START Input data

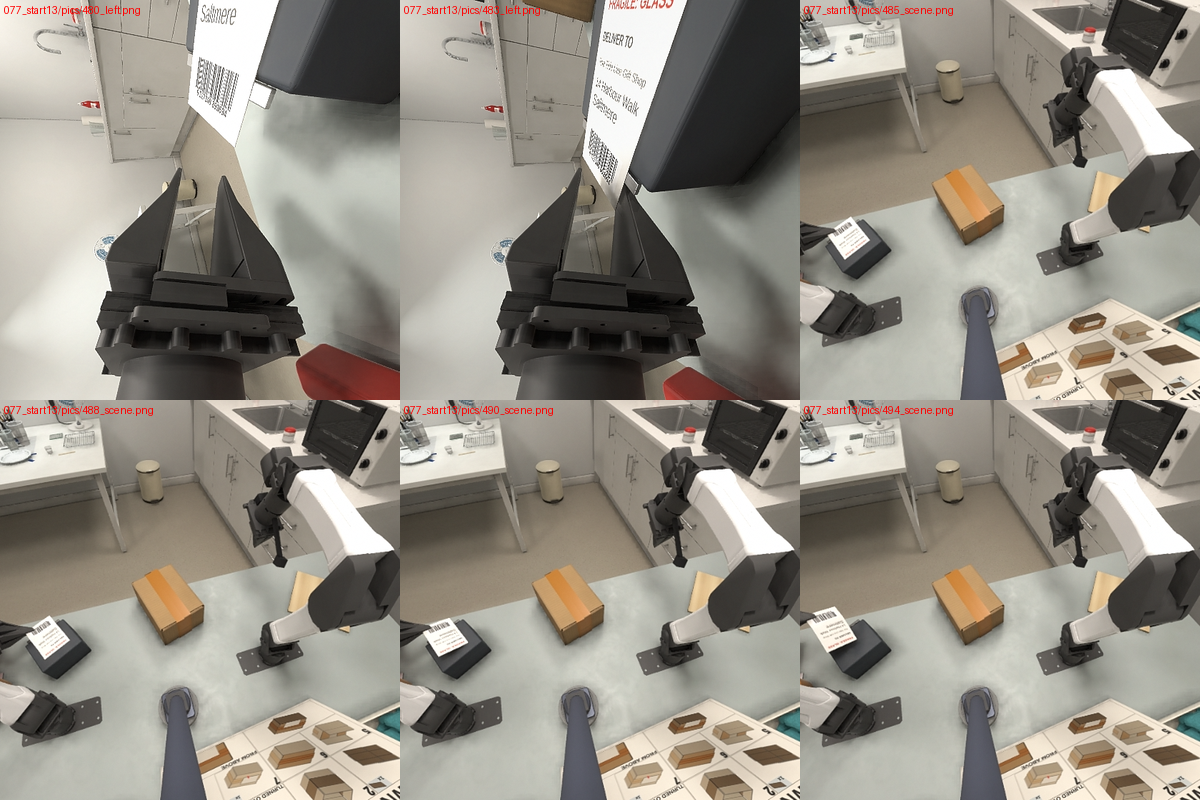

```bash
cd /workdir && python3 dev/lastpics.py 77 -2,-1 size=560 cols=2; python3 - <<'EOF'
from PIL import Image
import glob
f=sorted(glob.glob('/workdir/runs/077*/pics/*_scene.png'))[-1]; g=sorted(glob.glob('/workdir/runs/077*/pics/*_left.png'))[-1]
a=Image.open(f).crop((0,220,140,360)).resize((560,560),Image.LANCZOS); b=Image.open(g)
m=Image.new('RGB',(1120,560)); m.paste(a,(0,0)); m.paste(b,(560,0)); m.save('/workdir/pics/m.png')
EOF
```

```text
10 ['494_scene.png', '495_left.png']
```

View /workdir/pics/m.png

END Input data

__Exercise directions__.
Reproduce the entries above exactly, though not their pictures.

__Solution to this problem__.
```bash
cd /workdir && python3 dev/lastpics.py 77 -2,-1 size=560 cols=2; python3 - <<'EOF'
from PIL import Image
import glob
f=sorted(glob.glob('/workdir/runs/077*/pics/*_scene.png'))[-1]; g=sorted(glob.glob('/workdir/runs/077*/pics/*_left.png'))[-1]
a=Image.open(f).crop((0,220,140,360)).resize((560,560),Image.LANCZOS); b=Image.open(g)
m=Image.new('RGB',(1120,560)); m.paste(a,(0,0)); m.paste(b,(560,0)); m.save('/workdir/pics/m.png')
EOF
```

```text
10 ['494_scene.png', '495_left.png']
```

View /workdir/pics/m.png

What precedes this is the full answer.